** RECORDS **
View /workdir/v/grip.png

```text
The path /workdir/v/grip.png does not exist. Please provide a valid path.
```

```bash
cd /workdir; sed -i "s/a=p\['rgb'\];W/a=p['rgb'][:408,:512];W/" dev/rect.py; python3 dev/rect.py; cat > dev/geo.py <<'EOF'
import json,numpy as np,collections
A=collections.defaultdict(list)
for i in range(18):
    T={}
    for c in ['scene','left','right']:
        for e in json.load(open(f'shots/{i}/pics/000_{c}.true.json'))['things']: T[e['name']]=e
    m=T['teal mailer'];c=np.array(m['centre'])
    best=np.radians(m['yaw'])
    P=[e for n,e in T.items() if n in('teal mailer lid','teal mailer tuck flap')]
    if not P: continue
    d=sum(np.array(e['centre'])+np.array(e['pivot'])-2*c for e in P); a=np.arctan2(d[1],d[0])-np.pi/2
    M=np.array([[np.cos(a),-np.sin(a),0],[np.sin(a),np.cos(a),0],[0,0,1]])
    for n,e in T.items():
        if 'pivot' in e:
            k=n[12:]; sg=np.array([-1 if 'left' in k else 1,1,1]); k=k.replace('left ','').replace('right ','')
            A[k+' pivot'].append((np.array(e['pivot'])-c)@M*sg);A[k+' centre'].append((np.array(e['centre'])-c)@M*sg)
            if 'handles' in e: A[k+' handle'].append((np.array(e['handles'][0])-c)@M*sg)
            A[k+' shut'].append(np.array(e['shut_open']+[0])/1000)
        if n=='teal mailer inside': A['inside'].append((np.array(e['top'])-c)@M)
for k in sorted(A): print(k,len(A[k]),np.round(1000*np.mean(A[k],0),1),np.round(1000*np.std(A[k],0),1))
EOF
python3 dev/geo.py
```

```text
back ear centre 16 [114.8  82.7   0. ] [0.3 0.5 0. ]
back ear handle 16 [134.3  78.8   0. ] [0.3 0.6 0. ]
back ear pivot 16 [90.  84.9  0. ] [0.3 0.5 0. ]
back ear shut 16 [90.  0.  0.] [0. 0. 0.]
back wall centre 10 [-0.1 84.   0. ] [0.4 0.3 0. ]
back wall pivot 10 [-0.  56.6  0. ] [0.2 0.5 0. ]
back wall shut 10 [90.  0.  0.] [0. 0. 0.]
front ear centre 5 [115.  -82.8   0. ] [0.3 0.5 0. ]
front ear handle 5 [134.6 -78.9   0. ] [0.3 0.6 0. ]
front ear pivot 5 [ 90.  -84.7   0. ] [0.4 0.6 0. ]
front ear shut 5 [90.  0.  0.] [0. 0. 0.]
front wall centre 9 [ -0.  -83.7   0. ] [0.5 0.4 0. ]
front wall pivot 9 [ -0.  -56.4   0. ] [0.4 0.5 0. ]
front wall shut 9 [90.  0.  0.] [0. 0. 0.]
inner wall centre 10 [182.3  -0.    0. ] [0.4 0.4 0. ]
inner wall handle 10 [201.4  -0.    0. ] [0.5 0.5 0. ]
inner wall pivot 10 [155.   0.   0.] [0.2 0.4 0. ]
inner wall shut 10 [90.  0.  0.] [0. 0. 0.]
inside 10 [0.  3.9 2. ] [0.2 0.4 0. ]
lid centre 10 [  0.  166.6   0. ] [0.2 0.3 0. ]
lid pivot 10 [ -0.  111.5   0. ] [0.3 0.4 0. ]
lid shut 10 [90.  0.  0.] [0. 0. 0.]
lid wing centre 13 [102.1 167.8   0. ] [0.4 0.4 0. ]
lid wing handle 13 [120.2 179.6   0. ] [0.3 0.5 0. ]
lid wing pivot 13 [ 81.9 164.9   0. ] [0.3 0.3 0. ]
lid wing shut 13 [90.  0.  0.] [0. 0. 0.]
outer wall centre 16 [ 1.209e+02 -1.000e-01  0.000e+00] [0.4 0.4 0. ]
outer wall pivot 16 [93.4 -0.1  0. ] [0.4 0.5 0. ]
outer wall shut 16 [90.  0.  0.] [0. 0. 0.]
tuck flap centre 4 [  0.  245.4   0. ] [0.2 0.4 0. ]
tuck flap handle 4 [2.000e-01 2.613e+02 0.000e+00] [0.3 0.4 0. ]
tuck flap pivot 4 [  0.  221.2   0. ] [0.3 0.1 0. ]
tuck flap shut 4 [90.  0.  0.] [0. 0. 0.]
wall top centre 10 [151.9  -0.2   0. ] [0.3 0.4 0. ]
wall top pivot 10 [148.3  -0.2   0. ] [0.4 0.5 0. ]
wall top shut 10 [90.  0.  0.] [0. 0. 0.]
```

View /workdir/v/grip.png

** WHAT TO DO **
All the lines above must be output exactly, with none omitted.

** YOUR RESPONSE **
View /workdir/v/grip.png

```text
The path /workdir/v/grip.png does not exist. Please provide a valid path.
```

```bash
cd /workdir; sed -i "s/a=p\['rgb'\];W/a=p['rgb'][:408,:512];W/" dev/rect.py; python3 dev/rect.py; cat > dev/geo.py <<'EOF'
import json,numpy as np,collections
A=collections.defaultdict(list)
for i in range(18):
    T={}
    for c in ['scene','left','right']:
        for e in json.load(open(f'shots/{i}/pics/000_{c}.true.json'))['things']: T[e['name']]=e
    m=T['teal mailer'];c=np.array(m['centre'])
    best=np.radians(m['yaw'])
    P=[e for n,e in T.items() if n in('teal mailer lid','teal mailer tuck flap')]
    if not P: continue
    d=sum(np.array(e['centre'])+np.array(e['pivot'])-2*c for e in P); a=np.arctan2(d[1],d[0])-np.pi/2
    M=np.array([[np.cos(a),-np.sin(a),0],[np.sin(a),np.cos(a),0],[0,0,1]])
    for n,e in T.items():
        if 'pivot' in e:
            k=n[12:]; sg=np.array([-1 if 'left' in k else 1,1,1]); k=k.replace('left ','').replace('right ','')
            A[k+' pivot'].append((np.array(e['pivot'])-c)@M*sg);A[k+' centre'].append((np.array(e['centre'])-c)@M*sg)
            if 'handles' in e: A[k+' handle'].append((np.array(e['handles'][0])-c)@M*sg)
            A[k+' shut'].append(np.array(e['shut_open']+[0])/1000)
        if n=='teal mailer inside': A['inside'].append((np.array(e['top'])-c)@M)
for k in sorted(A): print(k,len(A[k]),np.round(1000*np.mean(A[k],0),1),np.round(1000*np.std(A[k],0),1))
EOF
python3 dev/geo.py
```

```text
back ear centre 16 [114.8  82.7   0. ] [0.3 0.5 0. ]
back ear handle 16 [134.3  78.8   0. ] [0.3 0.6 0. ]
back ear pivot 16 [90.  84.9  0. ] [0.3 0.5 0. ]
back ear shut 16 [90.  0.  0.] [0. 0. 0.]
back wall centre 10 [-0.1 84.   0. ] [0.4 0.3 0. ]
back wall pivot 10 [-0.  56.6  0. ] [0.2 0.5 0. ]
back wall shut 10 [90.  0.  0.] [0. 0. 0.]
front ear centre 5 [115.  -82.8   0. ] [0.3 0.5 0. ]
front ear handle 5 [134.6 -78.9   0. ] [0.3 0.6 0. ]
front ear pivot 5 [ 90.  -84.7   0. ] [0.4 0.6 0. ]
front ear shut 5 [90.  0.  0.] [0. 0. 0.]
front wall centre 9 [ -0.  -83.7   0. ] [0.5 0.4 0. ]
front wall pivot 9 [ -0.  -56.4   0. ] [0.4 0.5 0. ]
front wall shut 9 [90.  0.  0.] [0. 0. 0.]
inner wall centre 10 [182.3  -0.    0. ] [0.4 0.4 0. ]
inner wall handle 10 [201.4  -0.    0. ] [0.5 0.5 0. ]
inner wall pivot 10 [155.   0.   0.] [0.2 0.4 0. ]
inner wall shut 10 [90.  0.  0.] [0. 0. 0.]
inside 10 [0.  3.9 2. ] [0.2 0.4 0. ]
lid centre 10 [  0.  166.6   0. ] [0.2 0.3 0. ]
lid pivot 10 [ -0.  111.5   0. ] [0.3 0.4 0. ]
lid shut 10 [90.  0.  0.] [0. 0. 0.]
lid wing centre 13 [102.1 167.8   0. ] [0.4 0.4 0. ]
lid wing handle 13 [120.2 179.6   0. ] [0.3 0.5 0. ]
lid wing pivot 13 [ 81.9 164.9   0. ] [0.3 0.3 0. ]
lid wing shut 13 [90.  0.  0.] [0. 0. 0.]
outer wall centre 16 [ 1.209e+02 -1.000e-01  0.000e+00] [0.4 0.4 0. ]
outer wall pivot 16 [93.4 -0.1  0. ] [0.4 0.5 0. ]
outer wall shut 16 [90.  0.  0.] [0. 0. 0.]
tuck flap centre 4 [  0.  245.4   0. ] [0.2 0.4 0. ]
tuck flap handle 4 [2.000e-01 2.613e+02 0.000e+00] [0.3 0.4 0. ]
tuck flap pivot 4 [  0.  221.2   0. ] [0.3 0.1 0. ]
tuck flap shut 4 [90.  0.  0.] [0. 0. 0.]
wall top centre 10 [151.9  -0.2   0. ] [0.3 0.4 0. ]
wall top pivot 10 [148.3  -0.2   0. ] [0.4 0.5 0. ]
wall top shut 10 [90.  0.  0.] [0. 0. 0.]
```

View /workdir/v/grip.png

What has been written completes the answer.